Sheila spürte, wie ihr die Tränen ins Gesicht schossen. So lange hatte sie sich nun um die Zwei gekümmert, und sie waren ihr ans Herz gewachsen. Und jetzt sollte alles vorbei sein? Alles? Jennifers Blick trübte sich auch und sie fragte zaghaft: "Ihr wollt uns für immer verlassen?" Anemonius Augen blinzelten und er musste eine Weile überlegen, ehe er sagte: "Als der Kampf tobte, habe ich Tamira befohlen, euch zu Herrschern über Emanon zu machen, wenn ich es nicht überlebt hätte. Ihr habt mir einen so großen Dienst erwiesen, sodass ich gezwungen bin, euch noch etwas Gutes zu tun; ich habe beschlossen, eine Suche auf den verschwundenen Sasayaku abzusetzen. Und ihn euch zu übergeben, wenn wir ihn finden. Außerdem erkläre ich euch hiermit zu den Verwaltern Emanons in der Menschenwelt und gewähre euch jeglichen Zutritt zu unserer Welt. Ihr sollt unter uns bekannt sein wie ich und meine Gefährtin und jedes Tier soll euch dienen. Und... ich möchte von nun an mehr Zeit mit Tamira verbringen, deshalb ernenne ich sie zur Königin!" Der große Bussard hob vorsichtig seinen Schnabel und rieb ihn an Tamiras Wange. Dann flatterte er auf und rief: "Lebt wohl!"

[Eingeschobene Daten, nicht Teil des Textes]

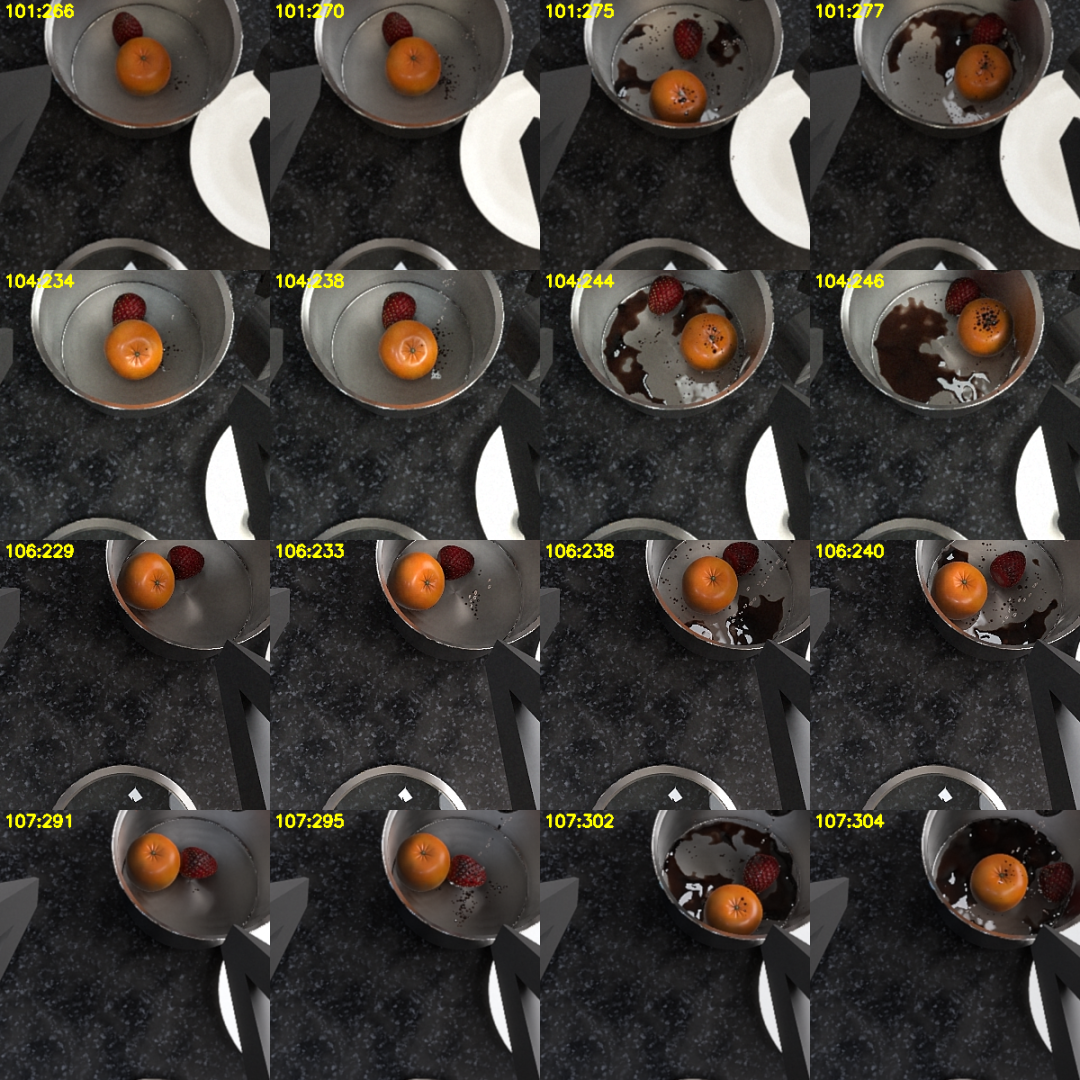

Mit diesen letzten Worten erhob sich auch Tamira und beide segelten majestätisch in den gerade erst anbrechenden Tag hinaus. Sheila stürzte eilig zum Fenster und starrte mit glasigen Augen auf die zwei königlichen Gestalten, die langsam zwischen den Bäumen verschwanden. Eine Träne rollte ihr über die Wange. Dann spürte sie ihre Mutter neben sich. Auch sie blickte gerührt den Vögeln nach. Sheila umarmte sie und flüsterte. "Mutti, sie haben versprochen, Ivan zu suchen. Und wir werden sie wiedersehen, bestimmt!" Ihre Mutter seufzte schwer und schloss Sheila nun auch in die Arme. Sheila schluckte einen Kloß Tränen hinunter, bevor sie murmelte: "Weißt du was? Wir brechen auf und suchen Ivan, so wie ihr mich gesucht habt! Denn nun haben wir Millionen Tiere, die uns unterstützen werden!" Damit vergrub sie ihren Kopf in Jennifers Schulter und spürte nur noch das leichte Lächeln ihrer Mutter.